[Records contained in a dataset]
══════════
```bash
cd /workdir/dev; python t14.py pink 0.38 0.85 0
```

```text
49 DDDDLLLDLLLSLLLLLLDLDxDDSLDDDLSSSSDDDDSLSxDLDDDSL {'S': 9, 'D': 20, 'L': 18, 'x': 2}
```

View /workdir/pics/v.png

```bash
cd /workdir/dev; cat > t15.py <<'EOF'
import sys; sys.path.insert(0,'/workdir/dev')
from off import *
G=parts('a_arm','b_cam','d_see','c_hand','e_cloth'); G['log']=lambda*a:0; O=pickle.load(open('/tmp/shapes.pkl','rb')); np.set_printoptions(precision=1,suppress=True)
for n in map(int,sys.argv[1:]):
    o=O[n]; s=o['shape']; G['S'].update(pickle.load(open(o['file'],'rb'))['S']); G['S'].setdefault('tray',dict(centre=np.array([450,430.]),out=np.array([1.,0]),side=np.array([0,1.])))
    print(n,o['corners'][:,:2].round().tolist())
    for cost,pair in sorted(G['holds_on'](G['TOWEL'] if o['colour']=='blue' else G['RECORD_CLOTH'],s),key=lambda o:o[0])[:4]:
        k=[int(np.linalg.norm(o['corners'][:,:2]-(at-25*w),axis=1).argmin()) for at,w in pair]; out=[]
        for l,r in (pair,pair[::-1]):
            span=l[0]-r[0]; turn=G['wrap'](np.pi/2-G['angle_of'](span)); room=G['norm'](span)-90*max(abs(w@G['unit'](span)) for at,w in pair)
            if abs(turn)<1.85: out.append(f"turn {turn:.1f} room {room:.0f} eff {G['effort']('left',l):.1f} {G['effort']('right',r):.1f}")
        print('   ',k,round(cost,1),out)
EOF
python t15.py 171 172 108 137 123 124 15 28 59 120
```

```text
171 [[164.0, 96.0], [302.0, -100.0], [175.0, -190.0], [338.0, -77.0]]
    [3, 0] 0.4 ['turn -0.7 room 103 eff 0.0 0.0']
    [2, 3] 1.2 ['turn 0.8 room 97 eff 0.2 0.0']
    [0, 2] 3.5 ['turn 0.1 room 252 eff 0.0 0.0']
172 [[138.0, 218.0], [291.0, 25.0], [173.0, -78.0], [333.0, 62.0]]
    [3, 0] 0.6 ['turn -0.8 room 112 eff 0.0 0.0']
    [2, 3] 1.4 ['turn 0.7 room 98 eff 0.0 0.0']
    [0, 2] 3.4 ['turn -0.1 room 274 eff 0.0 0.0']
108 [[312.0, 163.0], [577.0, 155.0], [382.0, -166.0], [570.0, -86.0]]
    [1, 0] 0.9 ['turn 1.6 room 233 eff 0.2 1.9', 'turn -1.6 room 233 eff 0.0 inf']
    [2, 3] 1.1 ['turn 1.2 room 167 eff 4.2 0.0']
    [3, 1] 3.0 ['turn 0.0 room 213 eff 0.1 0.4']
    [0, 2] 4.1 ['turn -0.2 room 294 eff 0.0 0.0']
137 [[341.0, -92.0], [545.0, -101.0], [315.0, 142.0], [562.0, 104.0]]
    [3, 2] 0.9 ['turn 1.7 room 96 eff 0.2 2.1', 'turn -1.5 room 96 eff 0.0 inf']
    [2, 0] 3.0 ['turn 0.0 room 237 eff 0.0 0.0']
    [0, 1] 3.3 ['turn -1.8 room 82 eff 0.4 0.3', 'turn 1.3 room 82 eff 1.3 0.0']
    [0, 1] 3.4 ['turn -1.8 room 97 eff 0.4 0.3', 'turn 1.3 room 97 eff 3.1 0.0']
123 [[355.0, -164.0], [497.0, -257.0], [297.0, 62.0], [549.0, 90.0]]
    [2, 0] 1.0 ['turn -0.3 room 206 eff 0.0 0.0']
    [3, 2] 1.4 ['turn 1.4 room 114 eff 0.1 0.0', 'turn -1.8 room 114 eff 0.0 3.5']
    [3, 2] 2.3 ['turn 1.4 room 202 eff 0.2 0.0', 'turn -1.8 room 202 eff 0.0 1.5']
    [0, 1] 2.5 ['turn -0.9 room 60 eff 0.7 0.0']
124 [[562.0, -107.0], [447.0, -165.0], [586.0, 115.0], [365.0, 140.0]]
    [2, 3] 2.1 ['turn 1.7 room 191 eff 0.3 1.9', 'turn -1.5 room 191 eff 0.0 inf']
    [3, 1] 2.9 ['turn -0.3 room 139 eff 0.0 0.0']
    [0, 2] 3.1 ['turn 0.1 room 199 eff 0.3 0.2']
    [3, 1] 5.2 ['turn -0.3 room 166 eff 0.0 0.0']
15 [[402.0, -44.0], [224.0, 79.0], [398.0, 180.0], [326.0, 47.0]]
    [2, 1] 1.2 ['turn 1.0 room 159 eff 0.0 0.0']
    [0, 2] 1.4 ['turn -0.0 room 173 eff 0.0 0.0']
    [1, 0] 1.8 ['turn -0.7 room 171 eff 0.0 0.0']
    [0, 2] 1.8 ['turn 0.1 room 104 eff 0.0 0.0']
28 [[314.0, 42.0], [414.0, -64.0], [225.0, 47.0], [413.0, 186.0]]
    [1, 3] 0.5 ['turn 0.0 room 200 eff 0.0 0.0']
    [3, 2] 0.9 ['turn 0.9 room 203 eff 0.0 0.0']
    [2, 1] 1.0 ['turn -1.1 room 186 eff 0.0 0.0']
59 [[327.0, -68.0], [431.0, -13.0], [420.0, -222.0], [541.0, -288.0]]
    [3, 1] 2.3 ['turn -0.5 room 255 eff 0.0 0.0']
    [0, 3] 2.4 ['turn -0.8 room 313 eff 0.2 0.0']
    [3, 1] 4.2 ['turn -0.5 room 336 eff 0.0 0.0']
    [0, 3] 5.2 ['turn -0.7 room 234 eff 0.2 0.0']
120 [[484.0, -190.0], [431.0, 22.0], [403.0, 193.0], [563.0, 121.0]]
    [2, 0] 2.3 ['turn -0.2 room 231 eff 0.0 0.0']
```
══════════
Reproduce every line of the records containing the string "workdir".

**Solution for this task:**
cd /workdir/dev; python t14.py pink 0.38 0.85 0
View /workdir/pics/v.png
cd /workdir/dev; cat > t15.py <<'EOF'
import sys; sys.path.insert(0,'/workdir/dev')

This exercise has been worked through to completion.